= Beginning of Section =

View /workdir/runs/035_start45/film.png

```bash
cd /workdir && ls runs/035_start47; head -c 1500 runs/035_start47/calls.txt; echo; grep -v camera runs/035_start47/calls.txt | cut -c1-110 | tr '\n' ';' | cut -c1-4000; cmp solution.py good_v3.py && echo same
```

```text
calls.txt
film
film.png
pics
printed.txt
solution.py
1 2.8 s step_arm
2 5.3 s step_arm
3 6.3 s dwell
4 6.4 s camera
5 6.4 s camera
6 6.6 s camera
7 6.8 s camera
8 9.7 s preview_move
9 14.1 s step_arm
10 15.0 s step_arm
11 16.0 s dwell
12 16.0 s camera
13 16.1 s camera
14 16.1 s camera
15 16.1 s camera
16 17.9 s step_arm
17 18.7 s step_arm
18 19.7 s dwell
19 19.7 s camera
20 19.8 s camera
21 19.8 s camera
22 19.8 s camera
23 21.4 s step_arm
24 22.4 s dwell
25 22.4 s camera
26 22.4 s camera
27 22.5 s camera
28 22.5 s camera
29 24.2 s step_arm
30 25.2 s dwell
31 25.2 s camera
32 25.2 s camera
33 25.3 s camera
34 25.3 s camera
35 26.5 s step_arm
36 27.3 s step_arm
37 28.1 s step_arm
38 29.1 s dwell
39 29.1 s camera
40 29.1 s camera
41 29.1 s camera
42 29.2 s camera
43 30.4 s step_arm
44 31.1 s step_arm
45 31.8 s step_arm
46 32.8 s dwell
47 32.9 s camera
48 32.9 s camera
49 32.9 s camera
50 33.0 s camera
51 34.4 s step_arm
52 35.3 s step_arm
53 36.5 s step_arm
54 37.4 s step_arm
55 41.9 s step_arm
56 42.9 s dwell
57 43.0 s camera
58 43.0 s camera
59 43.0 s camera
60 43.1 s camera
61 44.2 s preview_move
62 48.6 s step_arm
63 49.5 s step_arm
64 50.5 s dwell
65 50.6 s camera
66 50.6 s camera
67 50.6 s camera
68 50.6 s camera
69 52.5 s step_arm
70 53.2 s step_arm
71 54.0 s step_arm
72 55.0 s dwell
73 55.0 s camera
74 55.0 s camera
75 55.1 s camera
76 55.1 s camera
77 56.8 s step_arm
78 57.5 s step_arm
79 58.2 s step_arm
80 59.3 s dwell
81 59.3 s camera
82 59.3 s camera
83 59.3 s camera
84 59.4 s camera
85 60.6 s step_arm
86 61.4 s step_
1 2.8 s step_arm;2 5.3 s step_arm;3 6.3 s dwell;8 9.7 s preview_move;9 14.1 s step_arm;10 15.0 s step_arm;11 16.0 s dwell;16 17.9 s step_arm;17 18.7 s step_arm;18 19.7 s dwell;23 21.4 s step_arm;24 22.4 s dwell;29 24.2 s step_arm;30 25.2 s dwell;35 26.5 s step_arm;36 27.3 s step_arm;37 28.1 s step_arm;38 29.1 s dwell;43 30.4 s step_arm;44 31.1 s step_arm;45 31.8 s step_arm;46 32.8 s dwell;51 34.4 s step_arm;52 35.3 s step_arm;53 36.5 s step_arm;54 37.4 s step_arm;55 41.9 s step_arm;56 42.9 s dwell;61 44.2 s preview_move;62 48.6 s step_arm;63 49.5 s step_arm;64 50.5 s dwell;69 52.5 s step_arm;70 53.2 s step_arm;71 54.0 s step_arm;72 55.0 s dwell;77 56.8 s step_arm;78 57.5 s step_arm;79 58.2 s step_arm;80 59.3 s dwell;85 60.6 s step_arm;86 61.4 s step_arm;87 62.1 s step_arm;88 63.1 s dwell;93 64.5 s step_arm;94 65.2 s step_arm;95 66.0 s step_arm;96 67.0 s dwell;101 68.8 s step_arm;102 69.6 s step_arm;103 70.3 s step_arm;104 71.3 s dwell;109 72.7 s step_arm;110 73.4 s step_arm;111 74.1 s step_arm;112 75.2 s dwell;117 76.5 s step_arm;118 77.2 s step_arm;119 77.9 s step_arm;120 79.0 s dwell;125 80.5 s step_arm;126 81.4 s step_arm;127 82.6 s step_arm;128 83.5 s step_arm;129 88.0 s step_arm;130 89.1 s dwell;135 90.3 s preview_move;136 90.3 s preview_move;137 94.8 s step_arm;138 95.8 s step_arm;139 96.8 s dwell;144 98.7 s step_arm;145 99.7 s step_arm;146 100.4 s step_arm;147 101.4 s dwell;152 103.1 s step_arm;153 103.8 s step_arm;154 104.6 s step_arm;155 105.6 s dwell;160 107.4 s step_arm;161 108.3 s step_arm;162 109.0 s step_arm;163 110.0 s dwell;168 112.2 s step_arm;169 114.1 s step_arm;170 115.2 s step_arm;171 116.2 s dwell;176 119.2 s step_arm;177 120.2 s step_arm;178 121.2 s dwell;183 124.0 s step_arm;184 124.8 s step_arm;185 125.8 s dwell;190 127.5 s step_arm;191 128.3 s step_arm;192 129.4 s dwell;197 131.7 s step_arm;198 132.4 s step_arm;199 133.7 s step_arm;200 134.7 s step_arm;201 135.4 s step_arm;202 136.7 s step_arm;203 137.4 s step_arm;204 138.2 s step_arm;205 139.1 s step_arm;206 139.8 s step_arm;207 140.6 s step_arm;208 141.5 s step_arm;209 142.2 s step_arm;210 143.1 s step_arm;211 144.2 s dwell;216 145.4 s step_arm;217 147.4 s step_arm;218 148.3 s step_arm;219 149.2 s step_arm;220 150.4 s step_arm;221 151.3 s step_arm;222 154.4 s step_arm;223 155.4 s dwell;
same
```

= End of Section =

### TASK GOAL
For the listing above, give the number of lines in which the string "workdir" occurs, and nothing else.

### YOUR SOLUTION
2